By Kunwar Khuldune Shahid
Over the past week, a student in Bahawalpur killed his teacher over blasphemy and two Hindu minor girls from Ghotki were kidnapped and forcibly converted to Islam before being married off. Blasphemy linked vigilante violence and forced conversion of Hindu girls not only prevail in Pakistan, but the perpetrators of these two atrocities usually enjoy complete immunity. That’s because these acts of persecution and violence are rooted in an idea that the state has failed to curtail, but instead propagated: Islamist supremacy.
According to a Human Rights Commission of Pakistan report, over 1,000 non-Muslim girls are forcibly converted to Islam every year. Meanwhile, over 4,000 blasphemy cases have been registered since 1986, with at least 75 people being extrajudicially killed over accusations of insulting Islam since 1986 – the year Sections 295-B and 295-C were added to the Pakistan Penal Code, which sanctioned the death penalty for blasphemy.
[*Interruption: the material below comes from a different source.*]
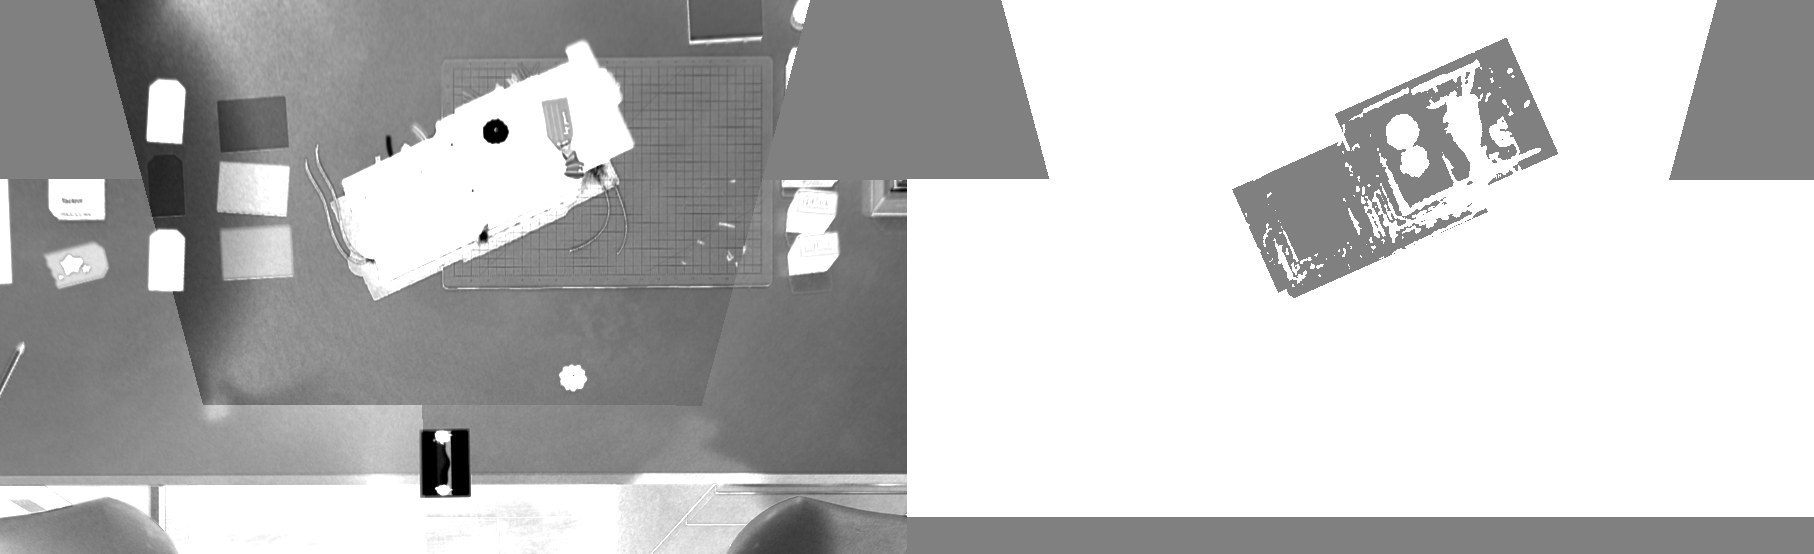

Both blasphemy lynching and forced conversion are rooted in the Islamist clauses etched in the Pakistani Constitution. These range from the preamble naming the country an “Islamic” republic and granting sovereignty to Islamic scriptures to upholding violent penalties for breaching Islamic injunctions.
Supremacism of any form can eventually evolve into a rallying call for violence against “the others,” with this month’s Christchurch terror attack being a gory manifestation of white supremacist militancy. Similarly, violence often is a corollary of religious supremacism, as exhibited by the Hindutva surge in India and the radical Buddhists in Myanmar.
These aforementioned forms of ideological violence flourish despite the lack of legal sanction provided to them. That’s where Islamist legislation in Pakistan, and a few other Muslim countries, further adds to the vicious inertia by violently penalizing any Sharia violations.
Little wonder that the student who killed his professor for “speaking against Islam” expressed no remorse. The murderer’s interpretation of blasphemy in this case was the professor organizing a party with intermingling of male and female students.
When outraging “religious feelings” of only Muslims carries the death penalty, not only does it intrinsically subjugate other religions, but the intangibility and unquantifiability of the crime leaves it open to Islamist vigilantes.
Furthermore, in Pakistan’s case – unlike Saudi Arabia and Iran for instance – the fact that the state hasn’t judicially executed anyone for blasphemy further encourages mobs and vigilantes to take matters in their own hands. That is precisely what the Bahawalpur murderer said: He accused the state of “freeing the blasphemers,” referring to the acquittal of Christian woman Asia Bibi last year.
The blasphemy law acts as a menacing deterrent in forced conversion cases as well, given that objections to “embracing Islam” can be similarly deemed sacrilegious. Furthermore, even though most of the forced conversions are child marriage cases, the state’s reluctance to act is also rooted in the fact that 16 years remains the marriageable age for girls in many parts of the country.
Not only do Islamist groups become the biggest hindrance in legislation against child marriages and the upholding of women’s rights, attempts to ban minors’ religious conversion have similarly been shot down as “blasphemous.” Of course, any conversions in the country are one-way, for Pakistan is one of 13 Muslim stateswhere leaving Islam, or apostasy, is punishable by death. The Islamist groups regularly cite the Sharia clauses in the Pakistani Constitution to shoot down any legislation that contradicts the narrowest interpretation of Islam.
Similarly, the ideological roots of forced conversions – most of which involve Hindu girls – can be traced to Islamic supremacism, branches of which self-manifest in the anti-Hindu bigotry etched in Pakistani curricula and mainstream narrative with the much-needed educational reforms yet to be carried out by the state.
Furthermore, given that most of these cases take place Sindh, the only Pakistani province that has established 18 as the marriageable age, even the limited action that is taken to counter the forced conversion and marriages is taken in light of Sindh Child Marriage Restraint Act. That allows the state to shelve these cases as child marriages alone, ridding itself of any responsibility toward protecting the forced conversions of religious minorities.
Earlier this month the government took the historic decision of sacking a minister for exhibiting anti-Hindu bigotry. Arrests have also been made in the Ghotki sisters’ case, further hinting at the state’s intent to right its wrongs from the past.
Even so, any long-lasting change would need reforms in Pakistan’s Islamist laws. Because as long as a state upholds one religious community over the rest and imposes that majority religion’s laws on all of its citizens, it can neither truly safeguard the rights of its minorities nor can it claim to be a democracy.
Blasphemy lynching and forced conversions can only be curtailed by upholding human rights and ensuring that the civic law supersedes religious law. That, in turn, is only possible through secularization of the constitution.